Escrevo estas palavras como leitora. Não está aqui em causa a análise literária exaustiva, que

deixo para os peritos, mas a simples tradução do impacto que a leitura deste romance me

suscitou. As frases iniciais transportam-nos de imediato para uma paisagem em que apetece

entrar. E olhar. Pode ler-se, em dado momento: ”A paisagem é a súmula demorada de todos

os olhares que até hoje a terão esboçado.”. Entrei, portanto, com a lentidão de quem se quer

demorar, com o olhar pronto a desenhá-la ao ritmo do espanto.

Deixei-me conduzir por imagens assombrosas, que foram construindo à minha passagem um

mundo novo, que fui desbravando numa permanente descoberta. Entrei numa vila. E era

como se já lá tivesse estado, e conhecesse as gentes que a habitavam, tal o realismo do retrato

criado. Caminhei no empedrado imaculado, entrei na livraria, passei junto ao café, demorei-
me em frente à Igreja de Nossa Senhora dos Ares. Conheci as pessoas que se movem por

estas ruas, entrei nas suas casas. Percebi as suas tristezas e os seus sonhos. Despedi-me com

a saudade de quem deseja ficar, só mais um pouco. No olhar, a promessa de um regresso.

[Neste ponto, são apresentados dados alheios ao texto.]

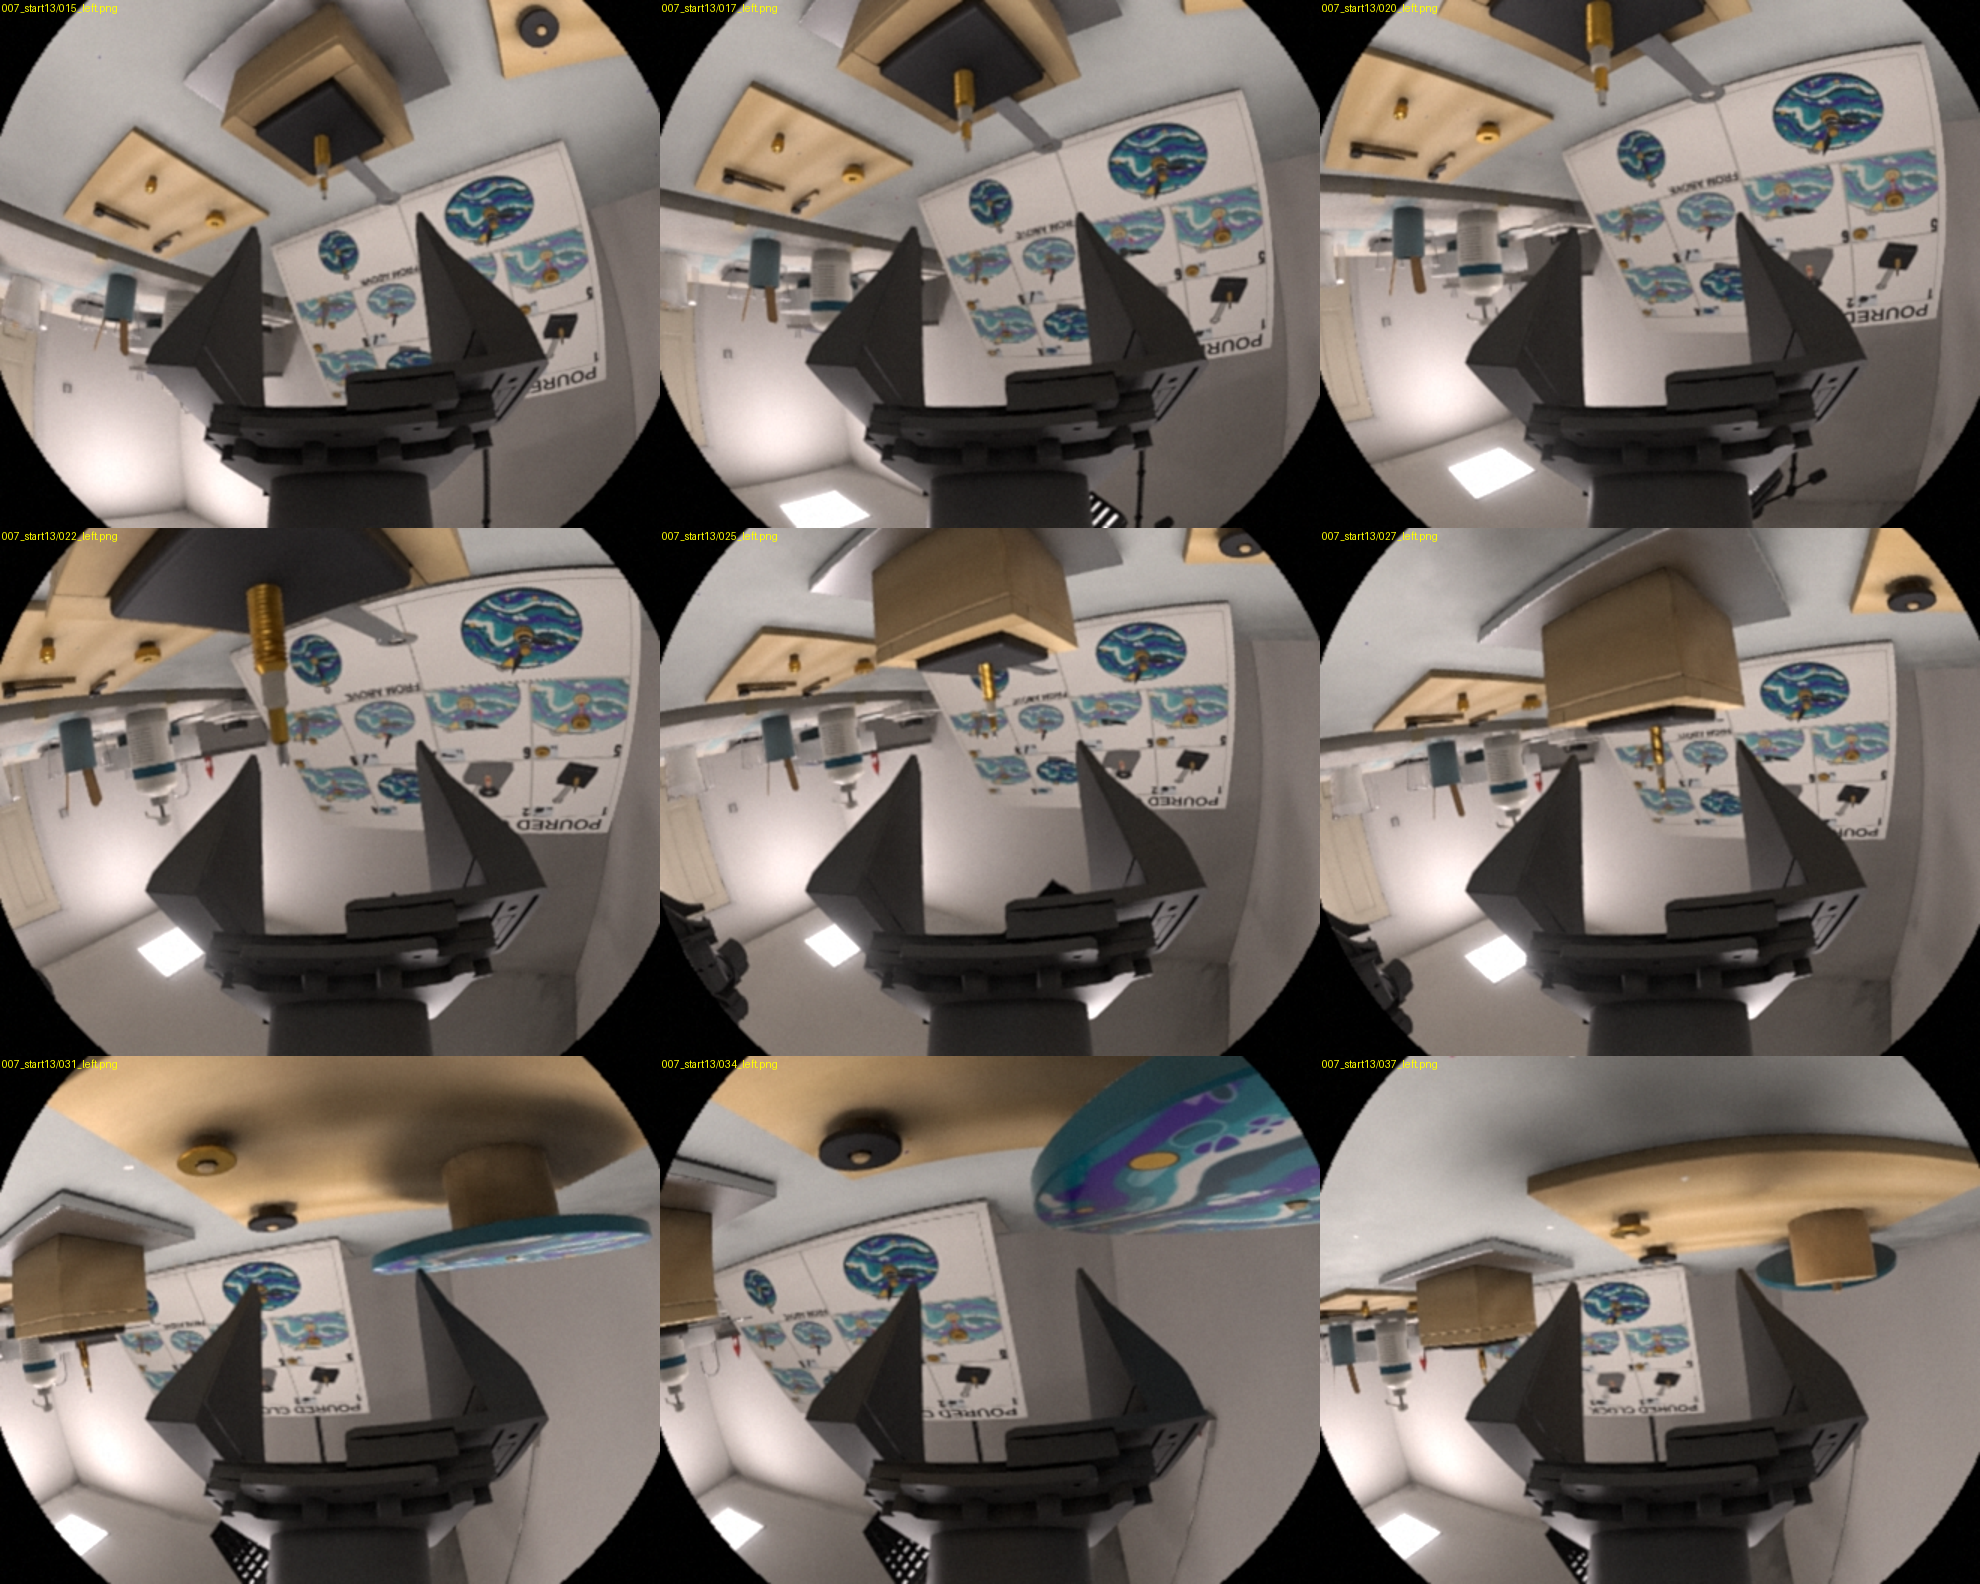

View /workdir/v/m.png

Talvez eu tenha deixado naquela paisagem um pouco de mim. Afinal, os meus olhos também

a esboçaram. Penso que, ao ler uma história, o leitor mergulha no mar de sonhos de quem

a escreveu. Ao sair, deixa lá os seus próprios sonhos. E aquele mar torna-se, de repente, um

oceano.

Obrigada ao autor por me ter permitido a entrada neste pequeno mundo encantado, onde

puras delícias espreitam a cada esquina.

Teresa Sande

(Luís Carmelo, A Dobra do Crioulinho, Editora Quidnovi, 2013)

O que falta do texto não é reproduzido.